Una política sin complejos
Atenazada entre el ‘Nuevo Mundo’ y el ‘Imperio del Medio’, Europa debe definir su propia estrategia
La Unión Europea está nerviosa. Acaba de salir de 10 años de crisis y crecimiento larvado y ya está afrontando una desaceleración económica. Los europeos observan, asombrados, la disputa comercial entre Washington y Pekín y la frecuencia con la que cambia de opinión el inquilino de la Casa Blanca. Y lo ven como un problema. Lógico. Todo lo que puede obstaculizar el crecimiento del comercio internacional se percibe desde este lado del Atlántico como una amenaza casi existencial, que se añade a la perspectiva de un Brexit sin acuerdo y de elecciones anticipadas en Italia, que pueden dar plenos poderes a la Liga y a su líder, Matteo Salvini.
Nos gusta detestar a Trump, entre otras cosas, porque no tiene ningún respeto a sus aliados europeos. Hace planear la amenaza de los aranceles a los coches alemanes y ya ha advertido que su Administración consideraría la flexibilización de la política monetaria europea, prevista a partir de septiembre, como un intento de manipular el tipo de cambio del euro.
Casi parece que olvidamos que tenemos en común los mismos motivos de queja contra China: las subvenciones a las empresas y la estrategia de dumping, las transferencias de tecnologías impuestas a las empresas occidentales, la negativa a abrir los mercados públicos... Pero, por más que la UE califique a China de “rival estratégico”, no está claro que eso cambie nada.
Queda bien oponer el multilateralismo europeo al “proteccionismo” del presidente estadounidense. Pura retórica. Lo que pasa es que nosotros no tenemos medios para aplicar el método Trump.
Las políticas de devaluación interna condenan a Europa a un crecimiento débil y a una mayor dependencia del resto del mundo
¿Quiere eso decir que, frente a China, la UE no tiene más remedio que perseguir el diálogo constructivo en marcha desde hace 20 años, pero que ha dado escasos resultados, muy alejados de la reciprocidad que reclaman los europeos?
No nos engañemos: Pekín ha jugado con inteligencia, aprovechando la globalización comercial para acelerar su desarrollo económico y tecnológico. Y cuesta creer que los europeos puedan convencer a China de que abandone un modelo económico que le ha ido tan bien.
Por su parte, el método Trump, el de la coacción, no parece tampoco más eficaz.
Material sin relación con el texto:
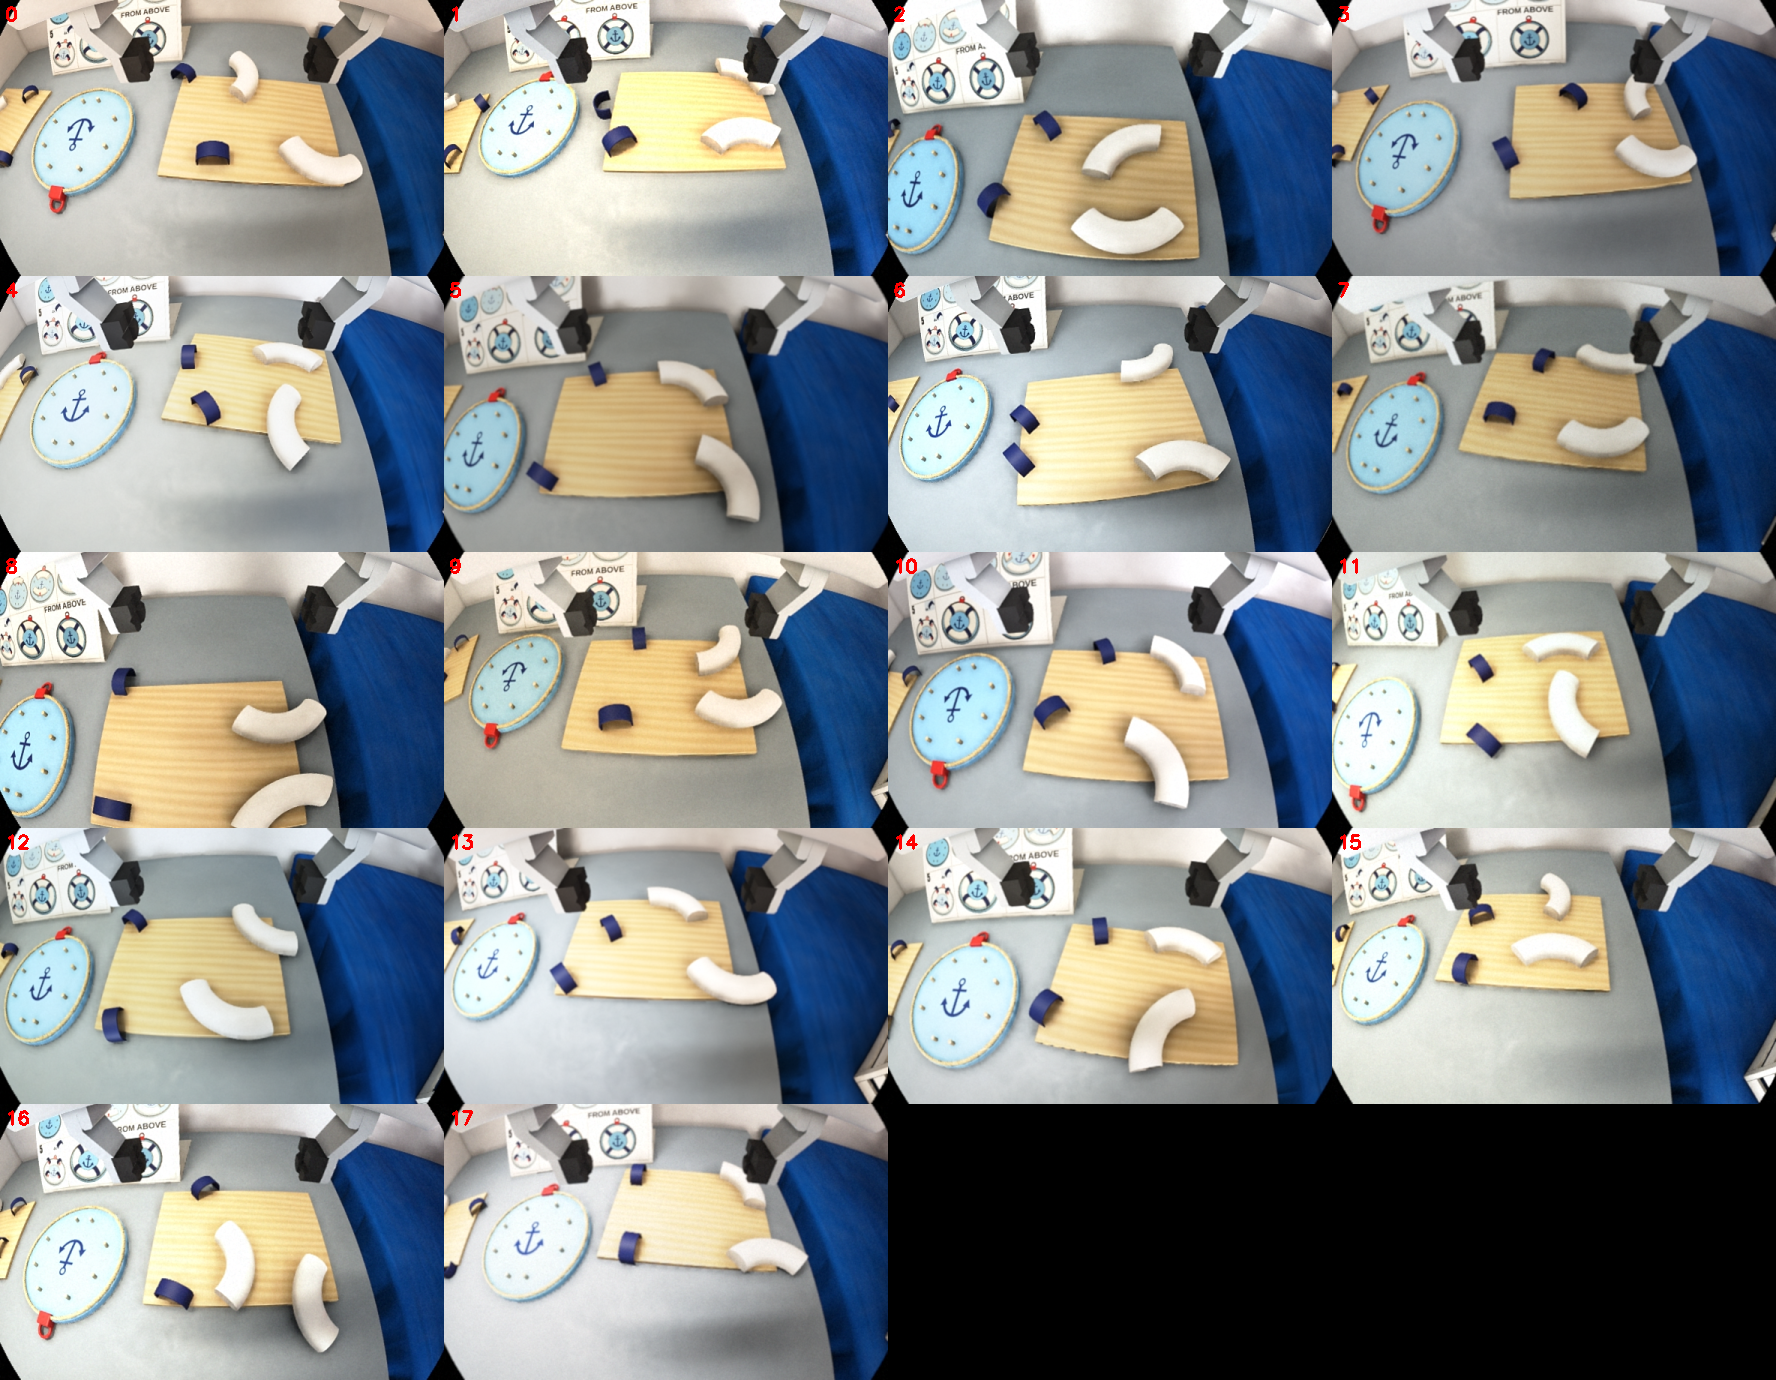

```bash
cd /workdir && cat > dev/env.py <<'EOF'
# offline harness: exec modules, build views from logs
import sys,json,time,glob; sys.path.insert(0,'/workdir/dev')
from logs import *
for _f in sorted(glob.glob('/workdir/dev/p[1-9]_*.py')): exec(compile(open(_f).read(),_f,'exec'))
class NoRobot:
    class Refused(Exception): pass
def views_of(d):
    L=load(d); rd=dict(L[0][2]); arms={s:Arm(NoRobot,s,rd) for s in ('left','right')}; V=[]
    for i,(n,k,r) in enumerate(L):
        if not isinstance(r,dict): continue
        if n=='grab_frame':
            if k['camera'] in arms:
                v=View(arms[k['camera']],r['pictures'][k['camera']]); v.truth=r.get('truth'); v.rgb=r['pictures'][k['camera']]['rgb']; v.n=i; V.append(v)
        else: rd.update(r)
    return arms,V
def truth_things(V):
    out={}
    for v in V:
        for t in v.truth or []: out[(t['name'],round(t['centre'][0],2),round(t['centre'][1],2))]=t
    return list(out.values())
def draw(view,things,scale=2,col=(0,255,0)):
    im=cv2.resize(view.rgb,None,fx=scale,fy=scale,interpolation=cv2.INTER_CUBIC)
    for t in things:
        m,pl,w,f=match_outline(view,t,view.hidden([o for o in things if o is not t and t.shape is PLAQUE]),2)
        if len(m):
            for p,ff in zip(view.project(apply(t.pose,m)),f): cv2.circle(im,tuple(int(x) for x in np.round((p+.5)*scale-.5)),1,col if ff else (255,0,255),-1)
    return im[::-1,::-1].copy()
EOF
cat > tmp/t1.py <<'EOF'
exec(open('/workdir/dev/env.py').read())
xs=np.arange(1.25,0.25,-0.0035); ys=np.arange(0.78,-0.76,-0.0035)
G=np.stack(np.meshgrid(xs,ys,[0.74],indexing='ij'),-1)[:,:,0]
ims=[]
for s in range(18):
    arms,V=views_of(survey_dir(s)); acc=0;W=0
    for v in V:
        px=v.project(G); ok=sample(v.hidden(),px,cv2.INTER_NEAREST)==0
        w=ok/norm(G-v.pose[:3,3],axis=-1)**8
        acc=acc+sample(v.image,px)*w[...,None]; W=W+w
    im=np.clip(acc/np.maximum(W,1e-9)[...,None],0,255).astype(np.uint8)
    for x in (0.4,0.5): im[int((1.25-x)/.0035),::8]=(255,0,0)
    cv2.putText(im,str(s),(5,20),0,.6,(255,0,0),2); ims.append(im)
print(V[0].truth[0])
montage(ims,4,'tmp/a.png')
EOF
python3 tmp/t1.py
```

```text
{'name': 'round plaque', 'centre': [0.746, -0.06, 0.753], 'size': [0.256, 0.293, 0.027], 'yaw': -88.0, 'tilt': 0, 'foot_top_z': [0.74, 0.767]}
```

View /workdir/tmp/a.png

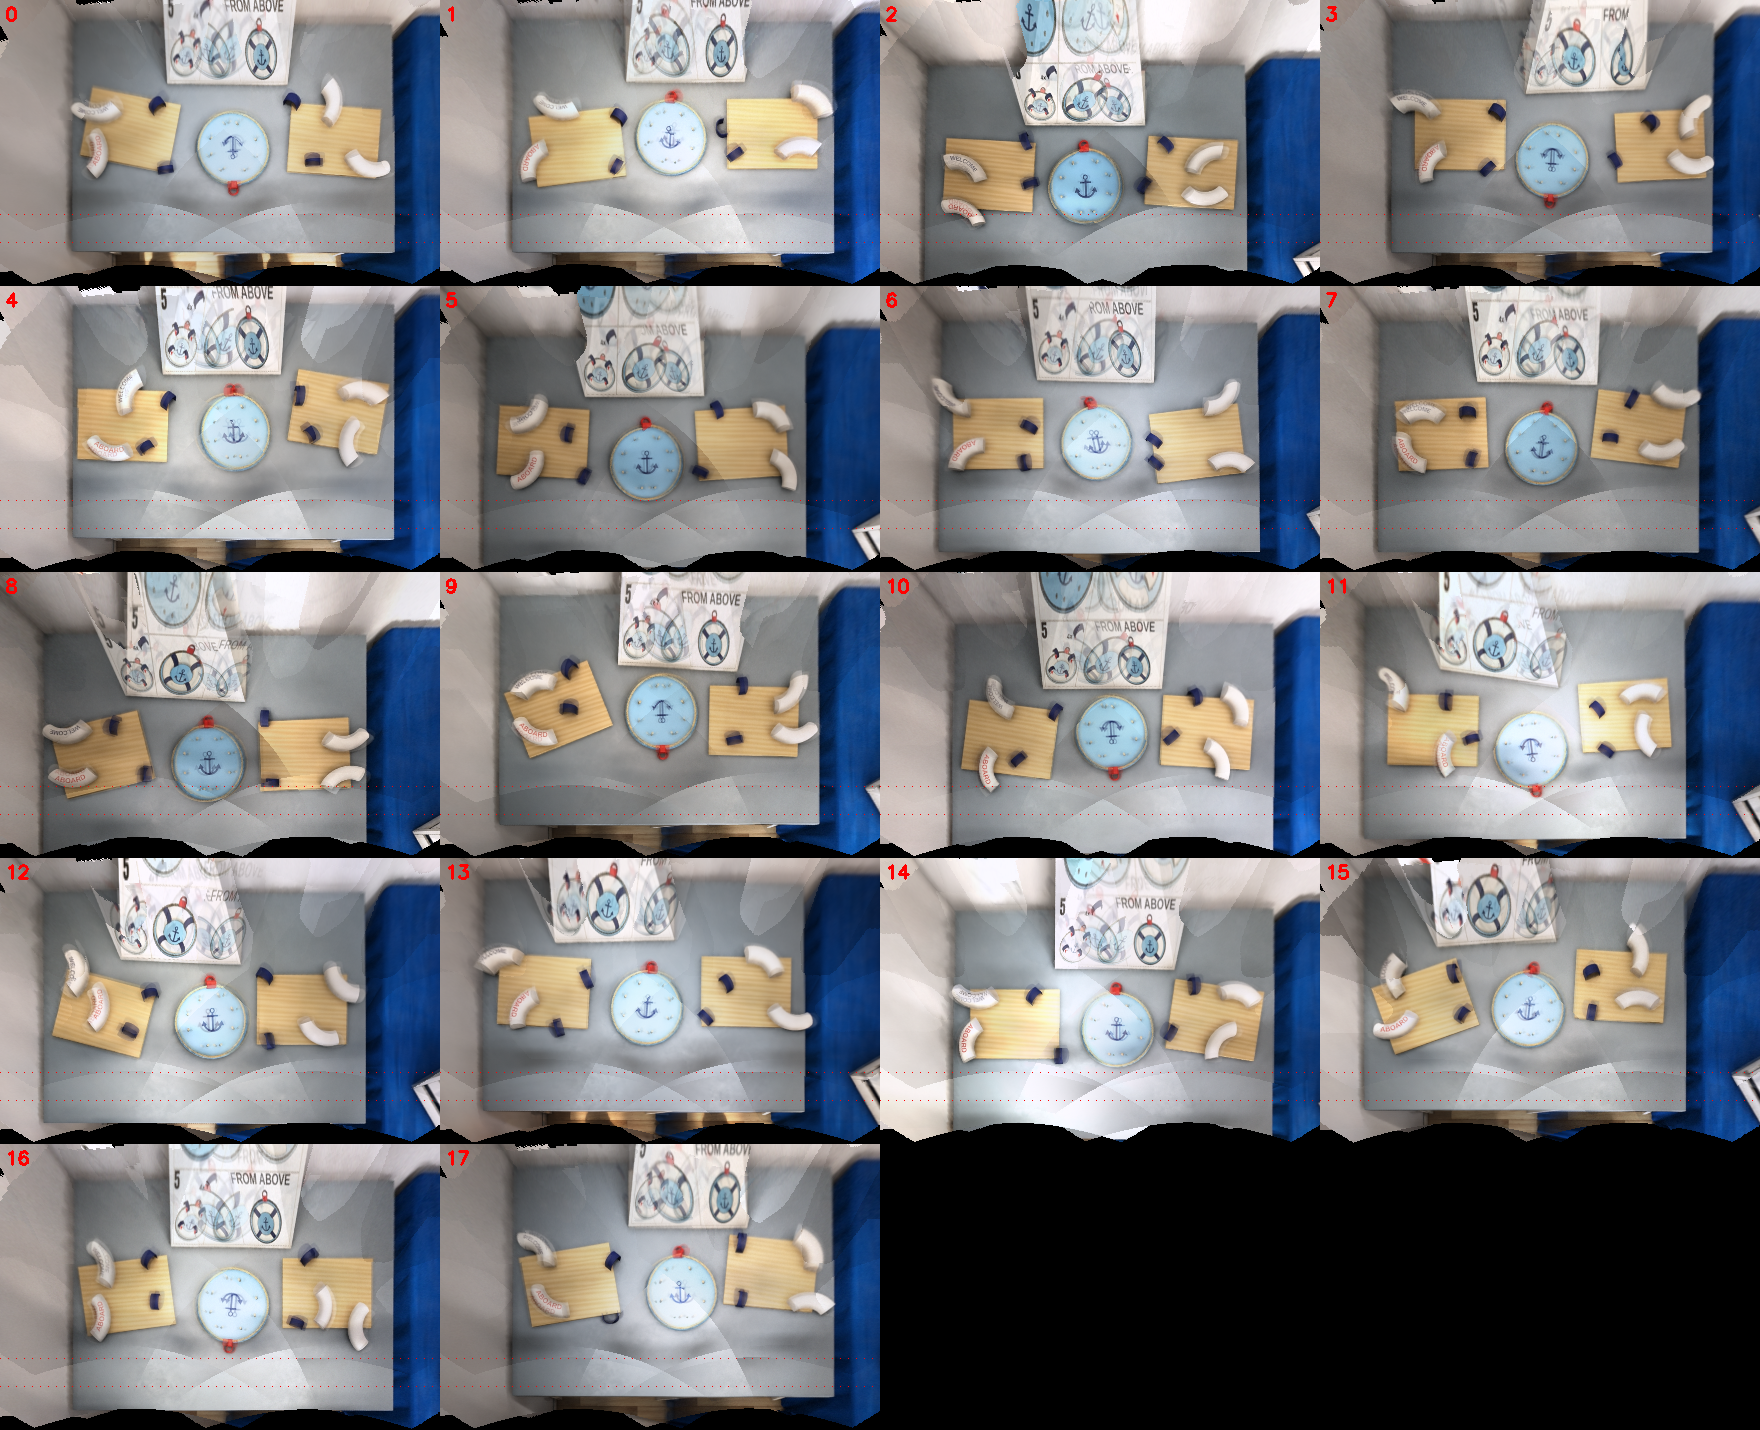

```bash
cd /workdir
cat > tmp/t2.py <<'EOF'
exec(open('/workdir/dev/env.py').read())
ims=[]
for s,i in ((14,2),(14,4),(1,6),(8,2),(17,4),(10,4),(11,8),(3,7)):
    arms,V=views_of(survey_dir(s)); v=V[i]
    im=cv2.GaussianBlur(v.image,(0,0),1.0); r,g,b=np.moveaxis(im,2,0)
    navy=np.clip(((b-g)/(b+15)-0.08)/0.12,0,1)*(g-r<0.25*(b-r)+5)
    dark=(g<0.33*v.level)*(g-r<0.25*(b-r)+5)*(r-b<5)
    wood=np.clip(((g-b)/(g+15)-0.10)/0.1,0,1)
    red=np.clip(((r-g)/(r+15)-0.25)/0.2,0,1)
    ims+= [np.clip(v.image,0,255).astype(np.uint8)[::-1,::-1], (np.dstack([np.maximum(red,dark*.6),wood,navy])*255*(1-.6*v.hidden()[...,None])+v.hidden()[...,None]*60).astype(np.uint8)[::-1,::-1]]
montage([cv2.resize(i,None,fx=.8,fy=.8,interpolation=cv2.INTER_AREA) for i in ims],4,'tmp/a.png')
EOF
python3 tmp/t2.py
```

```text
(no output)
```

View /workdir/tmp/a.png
Aunque la situación actual pueda recordar a la Guerra Fría, China se ha hecho demasiado fuerte para acabar excluida, como acabó la URSS hace 30 años.
No vamos a ser tan ingenuos como para creer que la imposición de aranceles basta para revitalizar la industria estadounidense, tal como promete Trump a sus electores del Cinturón Oxidado.
Para la UE, atrapada entre una China que airea abiertamente su poderío y los Estados Unidos de Donald Trump, la firma de tratados de libre comercio a diestro y siniestro no constituye una solución estratégica creíble. Al contrario, la Unión debe plantearse la relevancia de su propio modelo económico.
En primer lugar, porque la ralentización de las transacciones internacionales es anterior a los conflictos comerciales de los dos últimos años. Esta tendencia denota, según un estudio reciente del Banco de Pagos Internacionales, una “disminución de las cadenas de valor”. ¿Pero será duradera? Probablemente. En la duda, más vale suponer que sí. En otras palabras: que, incluso aunque Washington y Pekín acordasen rápidamente un armisticio, habría pocas probabilidades de asistir a un nuevo auge del comercio mundial.
Sobre todo, los europeos deben reconocer que, para garantizar la futura prosperidad del Viejo Continente, el eje de la política económica no debe ser la reducción de los déficits presupuestarios ni la flexibilización del mercado de trabajo, sino la renovación industrial.
Las políticas de devaluación interna condenan a Europa a un crecimiento débil durante mucho tiempo y a una mayor dependencia respecto al resto del mundo. Y, si no se ofrecen perspectivas a las empresas europeas, estas no invertirán aquí, sino que irán a buscar el crecimiento en otras partes del mundo.
Lo que necesita Europa es una política industrial ambiciosa y sin complejos, que aúne el apoyo a la investigación y el desarrollo, la preferencia en los mercados públicos, la fiscalidad y, en caso necesario, la protección comercial o el accionariado público.
No se trata de emprender una guerra, ni contra Estados Unidos ni contra China, sino de dotarnos de los medios necesarios para asegurar nuestra independencia económica, tecnológica y política y, de esa forma, defender y promover nuestros valores. Si no lo hacemos, la Unión se hundirá inexorablemente en la insignificancia. Y en Viejo Continente, en la dependencia.
Dominique Berns es periodista especializado en temas económicos.
Traducción de María Luisa Rodríguez Tapia.